La CIG-Saúde ha denunciado este miércoles la actitud “irresponsable y profundamente antidemocrática” de la Consellería de Sanidade ante la huelga convocada en la Atención Primaria gallega para este jueves, 12 de marzo. La central sindical acusa al departamento que dirige Antonio Gómez Caamaño de mantener una “cerrazón total”, al no haber convocado al comité de huelga ni establecido espacios de diálogo con la representación del personal sanitario.
Según la CIG, este comportamiento demuestra “una vez más el desprecio de la Consellería” hacia los sindicatos y profesionales de la sanidad pública gallega, que llevan meses reclamando soluciones para frenar el deterioro del sistema. El sindicato ha llamado a todo el personal de los centros de salud y Puntos de Atención Continuada (PAC) a secundar la jornada de protesta y a participar en la manifestación que recorrerá desde las 11.00 horas el perímetro del complejo administrativo de San Lázaro, en Santiago de Compostela.
Crisis sostenida en la Atención Primaria
La secretaria nacional de CIG-Saúde, Ana Lestón, advierte que la Atención Primaria vive una crisis “profunda y prolongada”, marcada por una sobrecarga asistencial insoportable, la falta estructural de personal y el aumento constante de la burocracia. La sindicalista denuncia además la ausencia de una planificación real por parte de la administración autonómica para revertir esta situación.
Esta acumulación de problemas, sostiene la CIG, ha derivado en un deterioro tanto de la calidad asistencial como de las condiciones laborales de los profesionales sanitarios, que trabajan desde hace años “en un sistema al borde del colapso”. A juicio de la organización, el Gobierno gallego no ha puesto en marcha “ni soluciones efectivas ni medidas estructurales” para evitar el progresivo hundimiento de la Atención Primaria.

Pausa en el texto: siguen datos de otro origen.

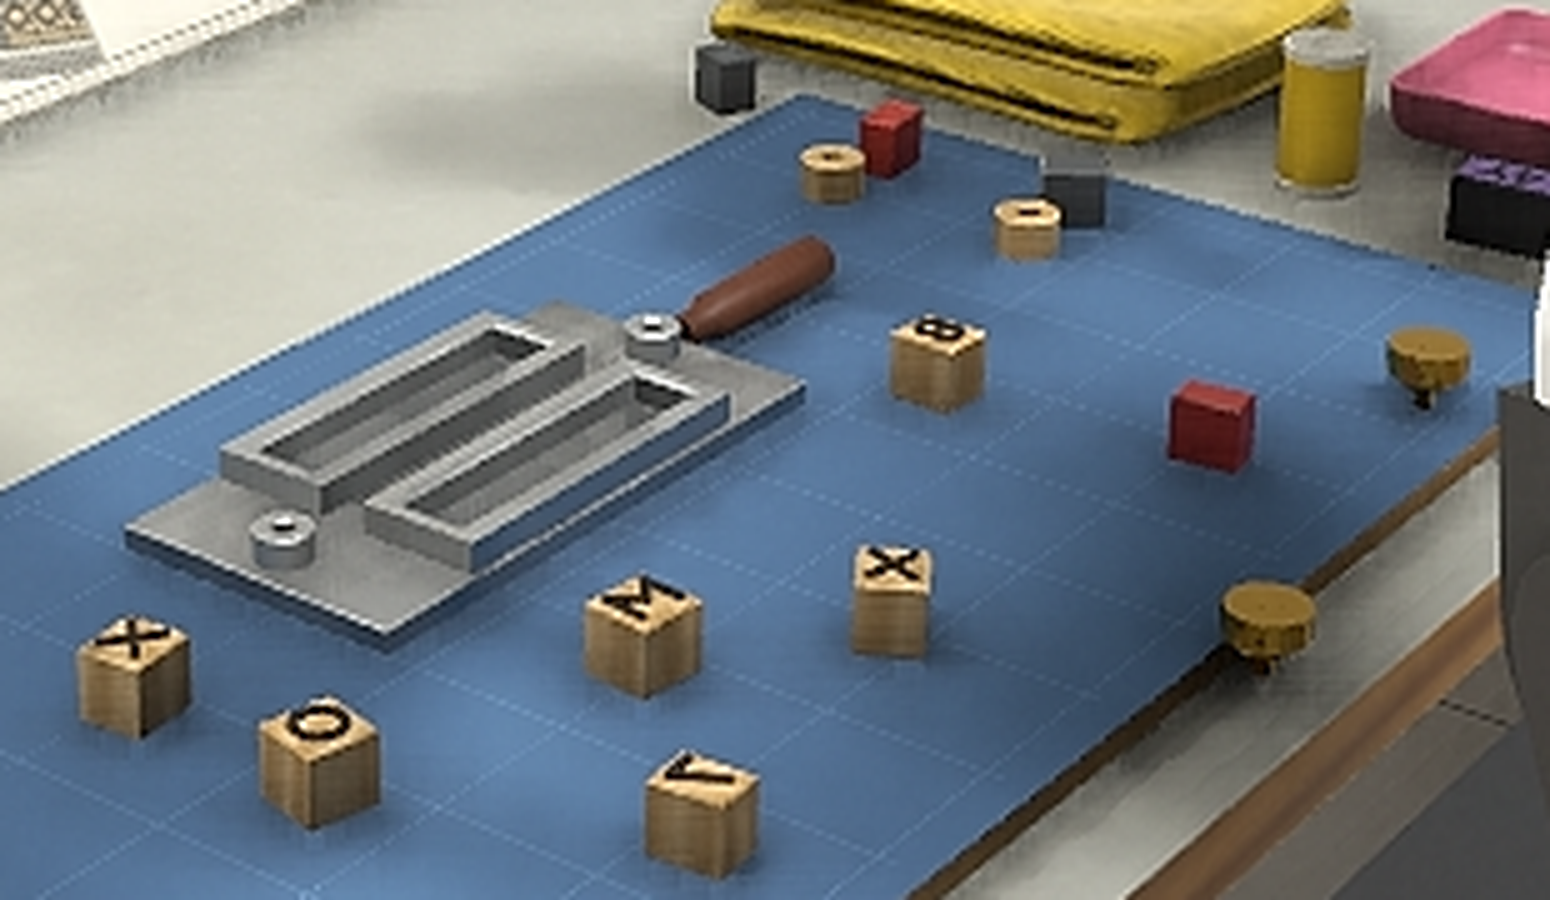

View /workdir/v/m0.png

La huelga convocada busca poner de relieve el hartazgo del personal y presionar a la Xunta para que adopte reformas profundas que garanticen la sostenibilidad del sistema público gallego, en un momento en el que los sindicatos advierten de un incremento de las listas de espera y una creciente dificultad para conseguir citas médicas en tiempo razonable.
Entre las principales reivindicaciones de la CIG figuran la limitación de las agendas asistenciales para evitar la saturación de consultas, la incorporación de más profesionales en todas las categorías y la reducción de trámites burocráticos innecesarios que, según el sindicato, restan tiempo a la atención directa al paciente.
La central exige también la definición de ratios adecuadas de personal, una planificación real de la organización de los centros de salud y los PAC, y un conjunto de medidas estructurales que garanticen la viabilidad del sistema sanitario público en el medio y largo plazo.
La Xunta de Galicia, a través de la Consellería de Sanidade, ha respondido en ocasiones previas a las demandas de CIG-Saúde sobre Atención Primaria con anuncios de planes de mejora y diálogo, aunque el sindicato los califica de insuficientes. En general, defiende medidas como ofertas de empleo público, reorganización de recursos y grupos de trabajo, pero sin compromisos inmediatos que satisfagan a la central nacionalista.
En negociaciones de finales de 2025, la Xunta alcanzó acuerdos con otros sindicatos como CCOO, UGT y CSIF, levantando huelgas mediante compromisos como la extinción de categorías polémicas (FEAP), planes de ordenación de recursos en seis meses y equiparación de horas en PAC, pero CIG-Saúde los rechazó por no ser estructurales. En febrero de 2026, el conselleiro Antonio Gómez Caamaño anunció una reforma para verano, con énfasis en jefaturas de servicio y gestión por áreas sanitarias, aunque sin limitar agendas como exige la CIG.